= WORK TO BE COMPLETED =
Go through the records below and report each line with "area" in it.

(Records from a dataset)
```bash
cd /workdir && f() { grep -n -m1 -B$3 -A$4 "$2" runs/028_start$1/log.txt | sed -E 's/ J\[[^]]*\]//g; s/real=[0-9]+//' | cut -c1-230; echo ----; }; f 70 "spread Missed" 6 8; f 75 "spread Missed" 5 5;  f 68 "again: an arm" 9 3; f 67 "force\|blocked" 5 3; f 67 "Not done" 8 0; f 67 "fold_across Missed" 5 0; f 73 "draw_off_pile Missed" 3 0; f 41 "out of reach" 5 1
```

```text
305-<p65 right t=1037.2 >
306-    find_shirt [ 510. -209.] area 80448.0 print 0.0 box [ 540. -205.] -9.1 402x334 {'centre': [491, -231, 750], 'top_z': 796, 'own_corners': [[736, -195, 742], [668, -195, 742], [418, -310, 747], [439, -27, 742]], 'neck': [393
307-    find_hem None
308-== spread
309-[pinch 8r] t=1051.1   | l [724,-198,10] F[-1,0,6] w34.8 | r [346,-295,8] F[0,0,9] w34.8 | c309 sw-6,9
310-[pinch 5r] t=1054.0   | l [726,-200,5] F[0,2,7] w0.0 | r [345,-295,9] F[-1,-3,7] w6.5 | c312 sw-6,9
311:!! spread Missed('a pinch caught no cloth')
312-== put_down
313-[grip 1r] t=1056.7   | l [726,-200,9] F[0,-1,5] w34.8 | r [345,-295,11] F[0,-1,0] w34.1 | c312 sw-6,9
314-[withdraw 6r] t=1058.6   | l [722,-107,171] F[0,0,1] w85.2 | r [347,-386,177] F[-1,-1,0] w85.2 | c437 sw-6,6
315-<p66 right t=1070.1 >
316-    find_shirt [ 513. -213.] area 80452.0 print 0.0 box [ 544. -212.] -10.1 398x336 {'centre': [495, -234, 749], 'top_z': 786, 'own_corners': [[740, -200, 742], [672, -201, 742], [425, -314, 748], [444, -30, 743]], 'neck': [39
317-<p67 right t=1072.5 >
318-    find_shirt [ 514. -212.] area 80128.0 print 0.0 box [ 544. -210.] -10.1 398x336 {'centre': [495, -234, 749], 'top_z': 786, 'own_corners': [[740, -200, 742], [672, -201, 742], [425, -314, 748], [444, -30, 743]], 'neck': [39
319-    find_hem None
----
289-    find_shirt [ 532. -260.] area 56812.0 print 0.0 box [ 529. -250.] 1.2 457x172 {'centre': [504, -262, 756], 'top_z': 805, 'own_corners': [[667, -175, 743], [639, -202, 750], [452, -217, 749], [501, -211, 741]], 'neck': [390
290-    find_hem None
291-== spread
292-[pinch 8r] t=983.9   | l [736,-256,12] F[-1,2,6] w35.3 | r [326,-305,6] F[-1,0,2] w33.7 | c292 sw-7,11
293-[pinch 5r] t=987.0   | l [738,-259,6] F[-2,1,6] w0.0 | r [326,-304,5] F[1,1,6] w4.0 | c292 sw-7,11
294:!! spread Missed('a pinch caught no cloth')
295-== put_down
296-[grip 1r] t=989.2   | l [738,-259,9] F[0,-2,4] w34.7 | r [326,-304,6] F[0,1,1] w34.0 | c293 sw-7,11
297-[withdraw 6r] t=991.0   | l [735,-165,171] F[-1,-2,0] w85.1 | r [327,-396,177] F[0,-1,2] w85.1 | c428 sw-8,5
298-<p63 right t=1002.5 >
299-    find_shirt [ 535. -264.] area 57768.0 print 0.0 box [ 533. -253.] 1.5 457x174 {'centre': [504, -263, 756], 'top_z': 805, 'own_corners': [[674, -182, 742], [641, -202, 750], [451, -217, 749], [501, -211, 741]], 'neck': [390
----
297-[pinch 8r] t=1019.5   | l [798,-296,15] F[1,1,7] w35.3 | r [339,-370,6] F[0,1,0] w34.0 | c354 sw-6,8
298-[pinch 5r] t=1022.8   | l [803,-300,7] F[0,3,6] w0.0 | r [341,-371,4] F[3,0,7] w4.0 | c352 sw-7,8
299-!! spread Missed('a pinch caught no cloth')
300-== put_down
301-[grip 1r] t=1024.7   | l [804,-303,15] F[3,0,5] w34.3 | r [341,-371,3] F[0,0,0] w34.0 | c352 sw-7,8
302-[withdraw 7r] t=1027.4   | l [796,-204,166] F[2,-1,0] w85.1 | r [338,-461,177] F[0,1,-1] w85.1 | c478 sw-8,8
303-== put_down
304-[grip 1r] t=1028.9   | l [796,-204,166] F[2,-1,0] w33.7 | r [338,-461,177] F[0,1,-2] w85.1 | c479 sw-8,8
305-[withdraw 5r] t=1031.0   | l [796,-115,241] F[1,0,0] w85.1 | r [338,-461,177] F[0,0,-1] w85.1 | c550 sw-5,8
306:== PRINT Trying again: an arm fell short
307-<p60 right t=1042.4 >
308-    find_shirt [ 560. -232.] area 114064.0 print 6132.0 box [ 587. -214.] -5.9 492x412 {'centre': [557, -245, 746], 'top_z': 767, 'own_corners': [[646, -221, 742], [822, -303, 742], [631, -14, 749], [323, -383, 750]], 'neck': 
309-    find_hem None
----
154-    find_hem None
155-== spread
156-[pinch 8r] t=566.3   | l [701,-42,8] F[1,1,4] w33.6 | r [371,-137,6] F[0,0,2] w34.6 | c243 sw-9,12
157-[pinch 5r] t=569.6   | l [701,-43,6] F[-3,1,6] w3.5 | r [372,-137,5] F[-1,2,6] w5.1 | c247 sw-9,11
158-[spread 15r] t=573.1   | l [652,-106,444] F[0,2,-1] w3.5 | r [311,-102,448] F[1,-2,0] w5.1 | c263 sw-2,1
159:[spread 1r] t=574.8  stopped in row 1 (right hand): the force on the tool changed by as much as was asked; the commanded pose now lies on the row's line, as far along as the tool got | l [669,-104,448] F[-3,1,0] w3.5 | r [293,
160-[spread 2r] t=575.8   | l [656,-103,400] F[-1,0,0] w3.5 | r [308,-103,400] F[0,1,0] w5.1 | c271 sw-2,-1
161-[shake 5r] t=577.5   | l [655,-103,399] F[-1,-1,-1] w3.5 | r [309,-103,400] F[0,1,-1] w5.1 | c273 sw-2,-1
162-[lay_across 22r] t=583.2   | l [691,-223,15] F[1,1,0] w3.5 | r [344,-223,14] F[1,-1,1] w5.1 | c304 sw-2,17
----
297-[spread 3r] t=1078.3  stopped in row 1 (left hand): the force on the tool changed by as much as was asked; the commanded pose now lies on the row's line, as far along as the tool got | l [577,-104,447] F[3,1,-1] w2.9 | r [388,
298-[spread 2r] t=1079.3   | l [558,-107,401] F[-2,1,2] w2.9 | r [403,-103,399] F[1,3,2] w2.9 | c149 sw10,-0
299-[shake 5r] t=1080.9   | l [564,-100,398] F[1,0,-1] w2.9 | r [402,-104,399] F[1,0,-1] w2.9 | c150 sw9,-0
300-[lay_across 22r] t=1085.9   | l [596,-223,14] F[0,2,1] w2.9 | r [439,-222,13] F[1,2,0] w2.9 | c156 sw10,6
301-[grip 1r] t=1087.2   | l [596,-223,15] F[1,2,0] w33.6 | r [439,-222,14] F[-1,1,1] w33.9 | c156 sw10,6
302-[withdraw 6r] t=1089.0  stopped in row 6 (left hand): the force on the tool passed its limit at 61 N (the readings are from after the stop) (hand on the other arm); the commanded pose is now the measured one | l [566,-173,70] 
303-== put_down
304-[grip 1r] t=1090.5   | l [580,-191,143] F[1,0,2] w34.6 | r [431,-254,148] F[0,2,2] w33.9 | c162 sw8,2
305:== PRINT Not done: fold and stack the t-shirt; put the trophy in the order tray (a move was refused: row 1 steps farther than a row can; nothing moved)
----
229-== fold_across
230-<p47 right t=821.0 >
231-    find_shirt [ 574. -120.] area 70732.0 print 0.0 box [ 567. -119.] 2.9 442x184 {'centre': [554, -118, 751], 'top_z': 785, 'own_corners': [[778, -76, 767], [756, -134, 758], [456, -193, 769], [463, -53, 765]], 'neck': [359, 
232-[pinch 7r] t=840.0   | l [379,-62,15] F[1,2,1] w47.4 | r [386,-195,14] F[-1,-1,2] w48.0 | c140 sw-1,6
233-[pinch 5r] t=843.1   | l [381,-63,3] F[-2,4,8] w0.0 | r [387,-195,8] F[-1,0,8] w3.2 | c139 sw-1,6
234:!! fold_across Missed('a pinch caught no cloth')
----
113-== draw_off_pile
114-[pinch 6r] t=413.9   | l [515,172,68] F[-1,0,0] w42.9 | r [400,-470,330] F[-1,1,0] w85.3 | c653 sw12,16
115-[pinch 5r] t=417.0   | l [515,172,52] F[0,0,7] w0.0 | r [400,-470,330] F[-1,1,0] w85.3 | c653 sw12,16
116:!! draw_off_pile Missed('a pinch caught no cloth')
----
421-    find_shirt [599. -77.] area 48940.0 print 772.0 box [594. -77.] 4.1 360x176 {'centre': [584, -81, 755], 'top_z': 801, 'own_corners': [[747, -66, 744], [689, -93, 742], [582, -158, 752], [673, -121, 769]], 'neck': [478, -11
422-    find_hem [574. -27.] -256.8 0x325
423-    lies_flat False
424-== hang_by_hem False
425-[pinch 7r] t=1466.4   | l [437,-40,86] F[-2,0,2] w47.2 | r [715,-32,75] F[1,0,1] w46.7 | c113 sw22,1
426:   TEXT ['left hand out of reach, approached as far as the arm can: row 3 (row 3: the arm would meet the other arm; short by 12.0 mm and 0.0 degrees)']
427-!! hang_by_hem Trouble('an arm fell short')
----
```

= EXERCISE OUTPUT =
306-    find_shirt [ 510. -209.] area 80448.0 print 0.0 box [ 540. -205.] -9.1 402x334 {'centre': [491, -231, 750], 'top_z': 796, 'own_corners': [[736, -195, 742], [668, -195, 742], [418, -310, 747], [439, -27, 742]], 'neck': [393
316-    find_shirt [ 513. -213.] area 80452.0 print 0.0 box [ 544. -212.] -10.1 398x336 {'centre': [495, -234, 749], 'top_z': 786, 'own_corners': [[740, -200, 742], [672, -201, 742], [425, -314, 748], [444, -30, 743]], 'neck': [39
318-    find_shirt [ 514. -212.] area 80128.0 print 0.0 box [ 544. -210.] -10.1 398x336 {'centre': [495, -234, 749], 'top_z': 786, 'own_corners': [[740, -200, 742], [672, -201, 742], [425, -314, 748], [444, -30, 743]], 'neck': [39
289-    find_shirt [ 532. -260.] area 56812.0 print 0.0 box [ 529. -250.] 1.2 457x172 {'centre': [504, -262, 756], 'top_z': 805, 'own_corners': [[667, -175, 743], [639, -202, 750], [452, -217, 749], [501, -211, 741]], 'neck': [390
299-    find_shirt [ 535. -264.] area 57768.0 print 0.0 box [ 533. -253.] 1.5 457x174 {'centre': [504, -263, 756], 'top_z': 805, 'own_corners': [[674, -182, 742], [641, -202, 750], [451, -217, 749], [501, -211, 741]], 'neck': [390
308-    find_shirt [ 560. -232.] area 114064.0 print 6132.0 box [ 587. -214.] -5.9 492x412 {'centre': [557, -245, 746], 'top_z': 767, 'own_corners': [[646, -221, 742], [822, -303, 742], [631, -14, 749], [323, -383, 750]], 'neck': 
231-    find_shirt [ 574. -120.] area 70732.0 print 0.0 box [ 567. -119.] 2.9 442x184 {'centre': [554, -118, 751], 'top_z': 785, 'own_corners': [[778, -76, 767], [756, -134, 758], [456, -193, 769], [463, -53, 765]], 'neck': [359, 
421-    find_shirt [599. -77.] area 48940.0 print 772.0 box [594. -77.] 4.1 360x176 {'centre': [584, -81, 755], 'top_z': 801, 'own_corners': [[747, -66, 744], [689, -93, 742], [582, -158, 752], [673, -121, 769]], 'neck': [478, -11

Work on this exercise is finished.